Autonomous Vehicles
This project explores AI-driven autonomy for vehicles—focusing on perception, decision-making, and safety—to enable safer, more efficient transport across roads and controlled environments.
Project Overview
The Autonomous Vehicles initiative focuses on building and testing AI components that allow vehicles to perceive their environment, plan safe trajectories, and execute control commands—while always prioritizing safety and interpretability.
Current tracks include:
- Perception: Detecting vehicles, pedestrians, lanes, traffic signs, and signals.

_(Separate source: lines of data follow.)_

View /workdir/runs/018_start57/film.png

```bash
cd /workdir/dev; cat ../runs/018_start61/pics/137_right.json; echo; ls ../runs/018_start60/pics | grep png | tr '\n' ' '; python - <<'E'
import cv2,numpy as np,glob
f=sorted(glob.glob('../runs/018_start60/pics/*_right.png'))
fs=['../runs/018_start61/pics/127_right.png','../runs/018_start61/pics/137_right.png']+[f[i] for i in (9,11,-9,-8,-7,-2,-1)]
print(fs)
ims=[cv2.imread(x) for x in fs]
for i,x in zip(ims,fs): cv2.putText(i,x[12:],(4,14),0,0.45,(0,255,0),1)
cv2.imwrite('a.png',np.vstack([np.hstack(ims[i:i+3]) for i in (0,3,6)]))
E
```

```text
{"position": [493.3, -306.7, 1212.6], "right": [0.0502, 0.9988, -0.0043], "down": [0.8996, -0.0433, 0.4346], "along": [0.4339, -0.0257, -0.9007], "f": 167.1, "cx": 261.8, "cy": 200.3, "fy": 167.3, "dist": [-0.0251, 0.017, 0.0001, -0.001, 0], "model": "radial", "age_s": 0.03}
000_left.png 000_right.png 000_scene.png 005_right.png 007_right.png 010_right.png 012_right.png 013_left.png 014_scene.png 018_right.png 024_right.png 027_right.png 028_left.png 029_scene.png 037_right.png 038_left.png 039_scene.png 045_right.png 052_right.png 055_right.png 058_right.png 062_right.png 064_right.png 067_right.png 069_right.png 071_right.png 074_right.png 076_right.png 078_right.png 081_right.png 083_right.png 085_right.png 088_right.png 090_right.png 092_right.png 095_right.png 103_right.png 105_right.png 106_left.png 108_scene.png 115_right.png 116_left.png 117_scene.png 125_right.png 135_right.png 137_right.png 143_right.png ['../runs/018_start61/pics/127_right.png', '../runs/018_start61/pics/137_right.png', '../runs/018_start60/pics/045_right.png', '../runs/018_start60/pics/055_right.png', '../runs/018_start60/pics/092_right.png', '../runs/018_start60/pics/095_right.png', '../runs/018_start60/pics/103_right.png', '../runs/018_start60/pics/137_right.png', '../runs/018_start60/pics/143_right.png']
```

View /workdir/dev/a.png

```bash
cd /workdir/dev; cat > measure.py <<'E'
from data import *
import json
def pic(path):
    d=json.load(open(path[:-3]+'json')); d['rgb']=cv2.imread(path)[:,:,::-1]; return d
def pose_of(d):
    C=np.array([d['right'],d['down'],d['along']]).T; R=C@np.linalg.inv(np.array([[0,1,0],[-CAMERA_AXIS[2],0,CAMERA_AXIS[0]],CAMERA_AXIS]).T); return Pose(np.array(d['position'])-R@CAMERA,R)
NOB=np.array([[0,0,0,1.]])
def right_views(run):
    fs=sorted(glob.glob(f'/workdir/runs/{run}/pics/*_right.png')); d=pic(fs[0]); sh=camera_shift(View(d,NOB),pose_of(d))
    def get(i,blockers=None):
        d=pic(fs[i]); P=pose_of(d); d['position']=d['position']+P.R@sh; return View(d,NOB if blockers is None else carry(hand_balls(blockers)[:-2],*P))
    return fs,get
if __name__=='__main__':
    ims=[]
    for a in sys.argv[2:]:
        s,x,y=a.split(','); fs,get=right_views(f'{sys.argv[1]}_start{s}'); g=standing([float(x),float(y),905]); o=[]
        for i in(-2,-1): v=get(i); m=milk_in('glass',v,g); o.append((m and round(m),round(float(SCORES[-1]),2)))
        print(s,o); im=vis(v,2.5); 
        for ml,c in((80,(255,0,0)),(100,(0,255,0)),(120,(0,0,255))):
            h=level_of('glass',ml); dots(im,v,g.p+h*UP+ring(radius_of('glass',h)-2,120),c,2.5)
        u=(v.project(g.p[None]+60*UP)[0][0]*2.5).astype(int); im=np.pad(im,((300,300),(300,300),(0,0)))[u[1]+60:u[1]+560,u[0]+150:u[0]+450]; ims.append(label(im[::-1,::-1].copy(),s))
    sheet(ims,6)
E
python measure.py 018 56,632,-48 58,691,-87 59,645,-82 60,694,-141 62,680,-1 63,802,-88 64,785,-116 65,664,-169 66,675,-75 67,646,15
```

- Prediction: Anticipating the motion and intent of nearby agents.
- Planning & Control: Generating collision-free, comfortable paths and following them precisely.
Objectives
- Maximize safety with conservative decision-making and fallback strategies.
- Reduce human interventions across diverse real-world scenarios.
- Leverage simulation to test rare and edge-case events.
- Create modular autonomy components that can also support ADAS (driver-assist) systems.
Tech Stack & Methods
The project integrates multiple sensor modalities and learning methods:
- Sensors: Cameras, LiDAR (simulated/real), radar, GPS, and IMU.
- Models: Deep CNNs & transformers for perception, trajectory prediction networks, and RL/optimization for planning.
- Simulation: Virtual environments for training, replaying logs, and stress-testing edge cases.
- Deployment: On-vehicle compute (edge) plus cloud-based analytics for fleet learning.
Real-world Applications
- Autonomous shuttles and campus vehicles.
- Advanced driver-assistance modules: lane-keeping, adaptive cruise, collision warnings.
- Logistics and warehouse robots/vehicles for controlled settings.
- Driver behavior analytics and safety scoring tools.
Safety & Regulation
The design emphasizes redundancy, safe fallback, and compliance with emerging AV guidelines. Human oversight, logging, and explainable metrics are central to every test and deployment.